The President denied he was at the mall for shopping, but rather to shelter from the cold, whereupon he took the opportunity to buy some gifts for his daughter’s friends. He added that he would activate “10,000 volunteers” (trolls) to form the social platform “Somos más” (“We are more”) to counter pages such as Crudoecuador. In response, Crudoecuador announced that, thanks to the President, their number of followers on Facebook and Twitter had increased to 302,000. The chapter ended with an anonymous bouquet of flowers, sent to Crudoecuador on February 19, with a note that said. “How good to have the opportunity to greet you and congratulate you on such a beautiful family (…) with satisfaction I must confess my pleasure that you find yourselves in the beloved province of Guayas, enjoying a well-deserved holiday and a moment of relaxation, a diversion from the stress of your “not so successful activities”. Believe me, you can always count on our interest and attention, while your courage lasts….” Days after these threats, the administrator of Crudoecuador closed its social media accounts.

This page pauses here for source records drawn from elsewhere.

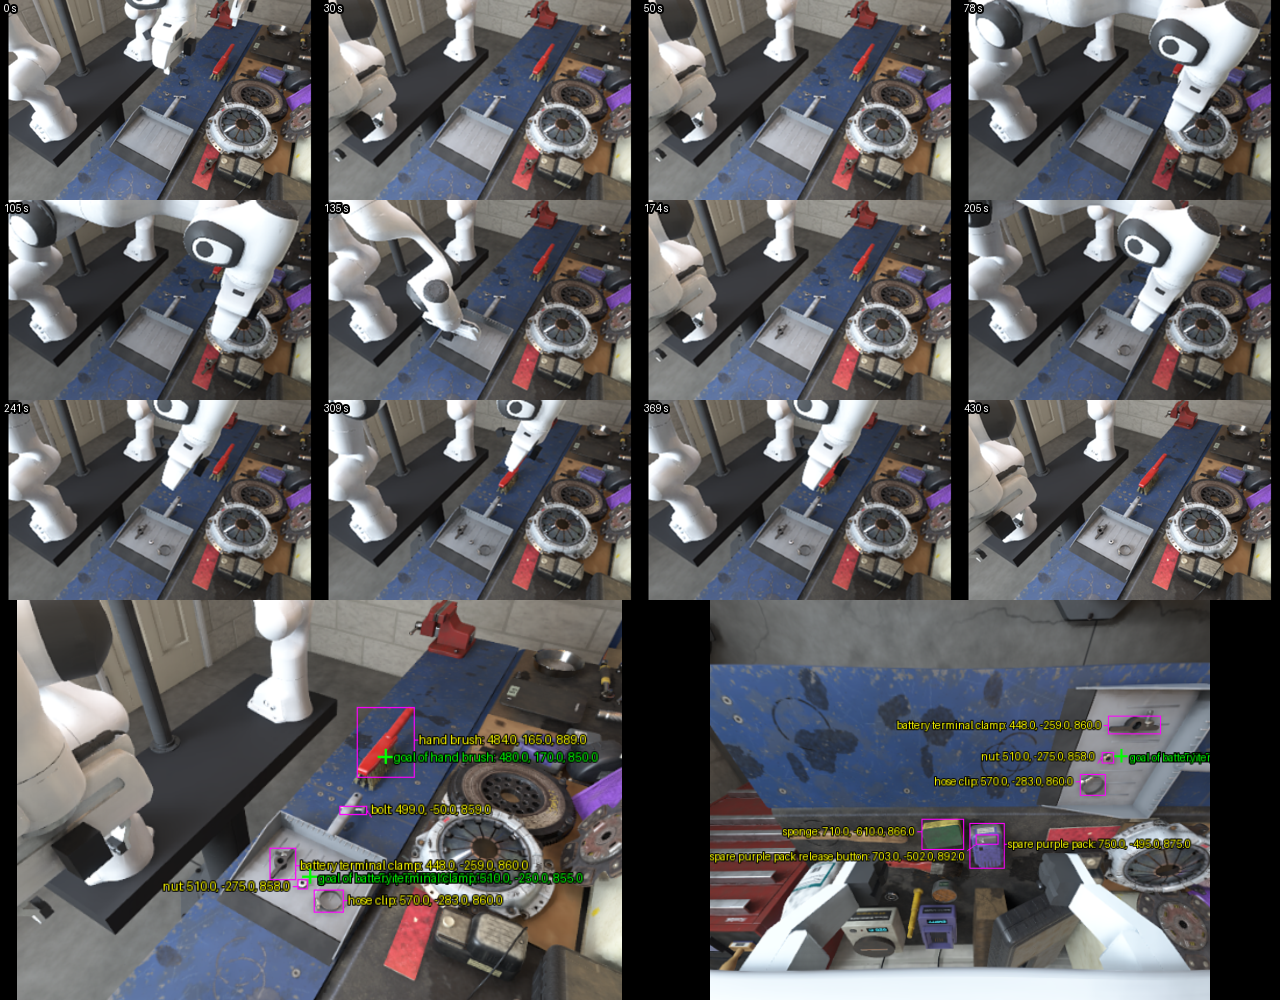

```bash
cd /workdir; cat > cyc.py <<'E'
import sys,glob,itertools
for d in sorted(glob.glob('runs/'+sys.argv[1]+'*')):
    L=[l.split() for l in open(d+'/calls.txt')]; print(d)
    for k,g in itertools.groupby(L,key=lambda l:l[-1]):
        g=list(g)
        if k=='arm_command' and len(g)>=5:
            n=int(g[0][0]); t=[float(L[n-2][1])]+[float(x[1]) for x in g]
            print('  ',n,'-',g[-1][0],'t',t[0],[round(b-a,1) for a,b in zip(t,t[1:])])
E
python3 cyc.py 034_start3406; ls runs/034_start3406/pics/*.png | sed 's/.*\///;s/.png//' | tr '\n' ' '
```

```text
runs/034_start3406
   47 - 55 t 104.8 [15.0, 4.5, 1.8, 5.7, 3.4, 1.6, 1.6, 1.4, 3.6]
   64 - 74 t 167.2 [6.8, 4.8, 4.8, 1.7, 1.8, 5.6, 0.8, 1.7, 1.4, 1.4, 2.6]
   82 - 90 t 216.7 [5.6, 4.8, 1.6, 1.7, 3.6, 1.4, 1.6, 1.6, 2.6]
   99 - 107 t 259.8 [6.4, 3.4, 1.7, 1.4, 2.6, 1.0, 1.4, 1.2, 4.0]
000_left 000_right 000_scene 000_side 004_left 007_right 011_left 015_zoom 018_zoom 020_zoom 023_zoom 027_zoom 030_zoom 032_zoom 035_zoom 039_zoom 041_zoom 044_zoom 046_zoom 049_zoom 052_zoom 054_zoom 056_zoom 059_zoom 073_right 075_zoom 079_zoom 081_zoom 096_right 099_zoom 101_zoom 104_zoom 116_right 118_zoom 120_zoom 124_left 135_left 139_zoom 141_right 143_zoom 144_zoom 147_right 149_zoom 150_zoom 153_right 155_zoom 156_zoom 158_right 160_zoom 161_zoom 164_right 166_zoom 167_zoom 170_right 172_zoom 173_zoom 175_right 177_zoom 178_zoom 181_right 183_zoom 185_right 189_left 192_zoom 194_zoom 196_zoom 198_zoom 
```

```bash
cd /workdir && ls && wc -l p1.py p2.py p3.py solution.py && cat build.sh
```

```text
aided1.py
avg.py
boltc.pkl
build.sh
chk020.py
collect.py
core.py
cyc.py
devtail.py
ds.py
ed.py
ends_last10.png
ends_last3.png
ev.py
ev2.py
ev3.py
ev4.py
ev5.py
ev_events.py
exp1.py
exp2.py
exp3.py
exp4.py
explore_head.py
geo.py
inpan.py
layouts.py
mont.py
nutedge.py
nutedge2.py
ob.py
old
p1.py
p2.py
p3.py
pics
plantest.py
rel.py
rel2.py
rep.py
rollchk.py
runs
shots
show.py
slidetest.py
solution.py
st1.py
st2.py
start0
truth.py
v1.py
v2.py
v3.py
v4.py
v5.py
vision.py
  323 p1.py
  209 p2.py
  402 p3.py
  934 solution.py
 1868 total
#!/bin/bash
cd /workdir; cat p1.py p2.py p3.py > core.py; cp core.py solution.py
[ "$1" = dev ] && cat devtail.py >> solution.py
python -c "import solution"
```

Ridiculed by John Oliver (February 8, 2015). Correa’s cyberwar came to the attention of English comedian John Oliver, whose program on the US HBO channel sometimes receives eight million views on Youtube. As part of his show, Oliver sent a message to the Ecuadoran president, “Look, look, President Correa, if you are very sensitive, then Twitter and Facebook are not for you and, to be honest, being a world leader may not be for you, unless you can raise your tolerance level for personal abuse”.

More threats. (February 26, 2015). The administrator of the Ecuadoran political satire page Ecuatoriano hasta las huevas reported that he’d received a message from a Facebook user: “you’ll be next.” The text was sent on February 22 by a John M., who claimed to know the administrator’s identity and address. “Don’t publish anything about the Government, or we will send you flowers too, we know you live at xxx, you’ll be next.” The next day, the site administrator received another message. In it, the sender clarifies that it is not he who means the administrator harm, “They pay me to see you dead. You know that the administrator of Crudoecuador ran into trouble (…) Don’t publish anything more about the Government and that’s it”.